英国のボクシング専門メディア「ボクシング・ニュース(BN)」は27日までに、プロボクシング元世界4階級制覇王者ロイ・ジョーンズ・ジュニア氏(57)がWBA世界バンタム級(53・5キロ以下)王者ジェシー“バム”ロドリゲス(26)=米国/帝拳=について「彼は世界最高になれる可能性がある」と述べたと報じた。

 同メディアは25日付の記事で、バムはスーパーバンタム級の世界4団体統一王者・井上尚弥(33)=大橋=との対戦を熱望しており、ジョーンズ・ジュニア氏はこの対戦案について自身の考えを語っている。

 バムはフライ級(50・8キロ以下)、スーパーフライ級(52・1キロ以下)、そしてバンタム級で世界タイトルを獲得した世界3階級制覇王者。
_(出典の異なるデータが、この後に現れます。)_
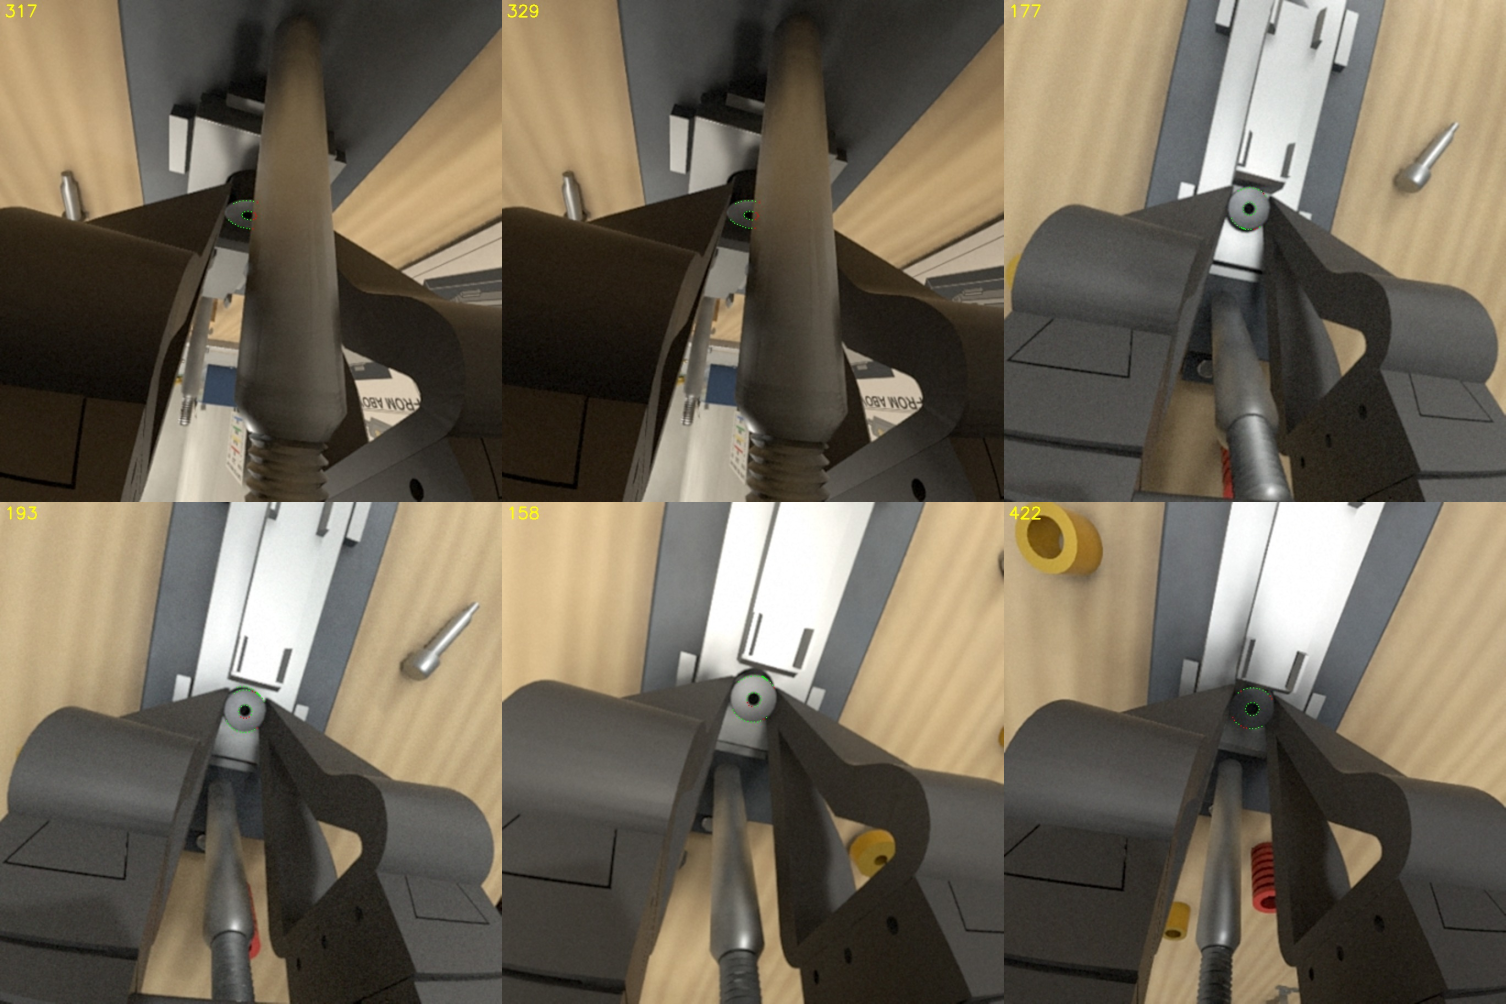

今月13日にはアントニオ・バルガス(米国)に6回TKO勝ちしてWBA世界バンタム級王座を獲得したばかりだが、これは井上尚弥戦への通過点と予想されていた。だが、バムを指導するロベルト・ガルシア・トレーナーは尚弥との戦いの前にバンタム級でもう1試合戦ってほしいと表明。対戦候補としてWBO王者クリスチャン・メディナ(26)=メキシコ=が有力とみられている。

 ジョーンズ・ジュニア氏はこれについて米ATSボクシングに対し、「決してモンスターを避けているという意味ではない」と語ったという。

 「井上はただのボクサーではない。街からフラッとやって来て倒せるような相手ではない。あらゆることに対応できるよう準備しておかなければならない。だからこそ、ガルシアはまず彼に122ポンド級(スーパーバンタム級)で試合をさせて、その階級に慣れさせたいと思っているはずだ。そうすれば、少なくとも彼は自分がどんな相手と戦っているのか、感覚をつかむことができる。それから我々が戦うことになる。「彼は『1試合したら、次は戦う』と言った。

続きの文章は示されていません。